Exactly seven minutes and thirteen seconds later, on the dot, she turns the corner, flustered.

Her hair is a mess and her blouse is buttoned up wrong. I’ve fired people for less, but I have greater issues at hand than the state of my PA’s clothes.

“You’re two minutes and thirteen seconds late, Miss Sanders. You know how I feel about tardiness.”

“I’m sorry, sir.” She holds up the key between us like a peace offering. “In my defense, you woke me up at three in the morning.”

I snatch the key. “Don’t let it happen again.”

“I won’t.”

When she fails to move, I glare. “You’re dismissed.”

She turns on her heels and hurries out of my sight, no doubt breathing a relieved sigh on her way.

In the ensuing silence, I stare at the key in my hand like a foreign object from an alien planet, confused by my feelings. On the one hand, I’ve dreamed of avenging my parents, but on the other, I’m also curious about the sleeping woman on the other side of the door—curious enough to insert the key and turn until the lock clicks.

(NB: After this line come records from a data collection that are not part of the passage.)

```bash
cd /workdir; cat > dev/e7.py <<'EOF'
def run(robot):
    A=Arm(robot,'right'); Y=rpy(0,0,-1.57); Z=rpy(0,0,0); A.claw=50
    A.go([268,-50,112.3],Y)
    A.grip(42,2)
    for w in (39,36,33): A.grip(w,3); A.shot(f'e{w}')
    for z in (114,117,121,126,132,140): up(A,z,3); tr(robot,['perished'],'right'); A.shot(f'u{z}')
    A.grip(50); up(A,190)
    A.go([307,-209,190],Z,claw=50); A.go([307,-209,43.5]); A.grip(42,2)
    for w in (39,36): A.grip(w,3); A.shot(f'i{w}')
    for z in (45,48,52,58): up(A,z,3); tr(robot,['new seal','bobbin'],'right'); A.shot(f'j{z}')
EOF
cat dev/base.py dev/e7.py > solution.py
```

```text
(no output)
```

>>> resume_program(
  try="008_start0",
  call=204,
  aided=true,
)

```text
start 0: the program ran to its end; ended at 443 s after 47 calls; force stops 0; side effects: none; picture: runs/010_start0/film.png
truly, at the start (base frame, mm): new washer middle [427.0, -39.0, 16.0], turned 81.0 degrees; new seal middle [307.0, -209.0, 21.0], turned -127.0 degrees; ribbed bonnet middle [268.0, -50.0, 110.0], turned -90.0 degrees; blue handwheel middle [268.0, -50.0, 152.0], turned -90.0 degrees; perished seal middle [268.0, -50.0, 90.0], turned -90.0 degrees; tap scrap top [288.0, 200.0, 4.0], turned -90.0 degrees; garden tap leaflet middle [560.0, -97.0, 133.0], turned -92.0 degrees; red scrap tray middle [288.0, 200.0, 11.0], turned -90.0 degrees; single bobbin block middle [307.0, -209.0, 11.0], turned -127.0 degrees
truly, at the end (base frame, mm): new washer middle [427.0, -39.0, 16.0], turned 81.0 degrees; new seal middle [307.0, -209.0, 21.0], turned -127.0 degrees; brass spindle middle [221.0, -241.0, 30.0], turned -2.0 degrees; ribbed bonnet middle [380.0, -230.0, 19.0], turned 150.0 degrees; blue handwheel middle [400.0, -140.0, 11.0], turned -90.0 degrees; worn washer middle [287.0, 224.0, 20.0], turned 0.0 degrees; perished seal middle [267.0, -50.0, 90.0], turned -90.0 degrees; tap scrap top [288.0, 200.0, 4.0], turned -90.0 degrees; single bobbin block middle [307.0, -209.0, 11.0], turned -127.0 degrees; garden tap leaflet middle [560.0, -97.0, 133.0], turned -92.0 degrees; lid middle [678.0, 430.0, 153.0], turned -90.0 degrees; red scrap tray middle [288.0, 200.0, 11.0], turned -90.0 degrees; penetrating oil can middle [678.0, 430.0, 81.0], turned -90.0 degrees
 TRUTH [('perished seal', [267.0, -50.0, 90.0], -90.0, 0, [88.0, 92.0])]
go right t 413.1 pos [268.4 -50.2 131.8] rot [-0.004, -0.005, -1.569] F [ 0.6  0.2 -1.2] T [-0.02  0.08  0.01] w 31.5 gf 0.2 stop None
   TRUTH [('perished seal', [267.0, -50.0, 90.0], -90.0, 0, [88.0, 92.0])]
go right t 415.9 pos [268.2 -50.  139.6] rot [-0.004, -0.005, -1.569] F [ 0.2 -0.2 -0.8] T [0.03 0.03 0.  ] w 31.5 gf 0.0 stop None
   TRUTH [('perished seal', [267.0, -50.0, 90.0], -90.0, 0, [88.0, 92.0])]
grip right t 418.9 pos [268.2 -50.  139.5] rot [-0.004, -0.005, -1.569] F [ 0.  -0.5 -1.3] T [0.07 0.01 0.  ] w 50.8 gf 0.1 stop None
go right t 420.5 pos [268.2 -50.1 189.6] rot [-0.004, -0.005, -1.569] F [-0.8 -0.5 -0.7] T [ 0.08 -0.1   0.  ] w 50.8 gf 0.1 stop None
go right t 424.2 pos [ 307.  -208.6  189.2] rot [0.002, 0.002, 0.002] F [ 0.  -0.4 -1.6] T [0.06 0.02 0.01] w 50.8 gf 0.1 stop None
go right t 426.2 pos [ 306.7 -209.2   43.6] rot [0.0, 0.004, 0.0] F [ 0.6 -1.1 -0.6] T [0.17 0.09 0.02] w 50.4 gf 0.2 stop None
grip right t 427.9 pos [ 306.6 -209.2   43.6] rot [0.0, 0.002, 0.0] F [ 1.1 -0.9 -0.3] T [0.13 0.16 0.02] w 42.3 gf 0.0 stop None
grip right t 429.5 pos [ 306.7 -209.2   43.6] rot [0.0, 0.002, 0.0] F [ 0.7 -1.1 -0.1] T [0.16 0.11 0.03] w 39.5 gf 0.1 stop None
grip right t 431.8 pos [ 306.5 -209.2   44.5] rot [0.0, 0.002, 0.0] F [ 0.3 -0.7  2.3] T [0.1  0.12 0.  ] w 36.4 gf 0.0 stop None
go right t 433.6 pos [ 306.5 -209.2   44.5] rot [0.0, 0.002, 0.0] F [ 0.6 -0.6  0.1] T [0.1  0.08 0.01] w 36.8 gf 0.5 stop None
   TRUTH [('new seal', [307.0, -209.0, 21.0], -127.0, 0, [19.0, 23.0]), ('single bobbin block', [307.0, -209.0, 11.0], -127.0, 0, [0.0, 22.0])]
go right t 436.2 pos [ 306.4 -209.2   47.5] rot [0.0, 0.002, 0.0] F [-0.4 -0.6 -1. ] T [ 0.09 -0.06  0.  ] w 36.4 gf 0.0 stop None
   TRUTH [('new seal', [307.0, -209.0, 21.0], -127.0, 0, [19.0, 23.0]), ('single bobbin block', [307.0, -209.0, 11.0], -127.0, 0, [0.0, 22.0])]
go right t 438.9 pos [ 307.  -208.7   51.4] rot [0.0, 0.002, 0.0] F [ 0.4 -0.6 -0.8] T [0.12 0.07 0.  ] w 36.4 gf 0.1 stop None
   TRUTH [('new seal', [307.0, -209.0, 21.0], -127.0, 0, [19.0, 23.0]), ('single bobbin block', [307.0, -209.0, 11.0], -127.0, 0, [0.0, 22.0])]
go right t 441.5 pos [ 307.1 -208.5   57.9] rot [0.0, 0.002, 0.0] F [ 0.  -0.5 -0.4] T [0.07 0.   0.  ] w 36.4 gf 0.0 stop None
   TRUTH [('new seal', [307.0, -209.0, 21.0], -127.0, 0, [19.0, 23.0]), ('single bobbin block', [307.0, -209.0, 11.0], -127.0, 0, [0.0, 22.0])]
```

I poke my head inside her dark room. She’s asleep on her side, facing away from me, so I open the door farther, stepping over the threshold.

Her feminine, flowery scent is everywhere, perfuming the air, and clothes are strewn on the floor. I almost trip over a designer shoe. My wife is messy. That much is clear.

As I near the bed, my steps slow, and I just…stare.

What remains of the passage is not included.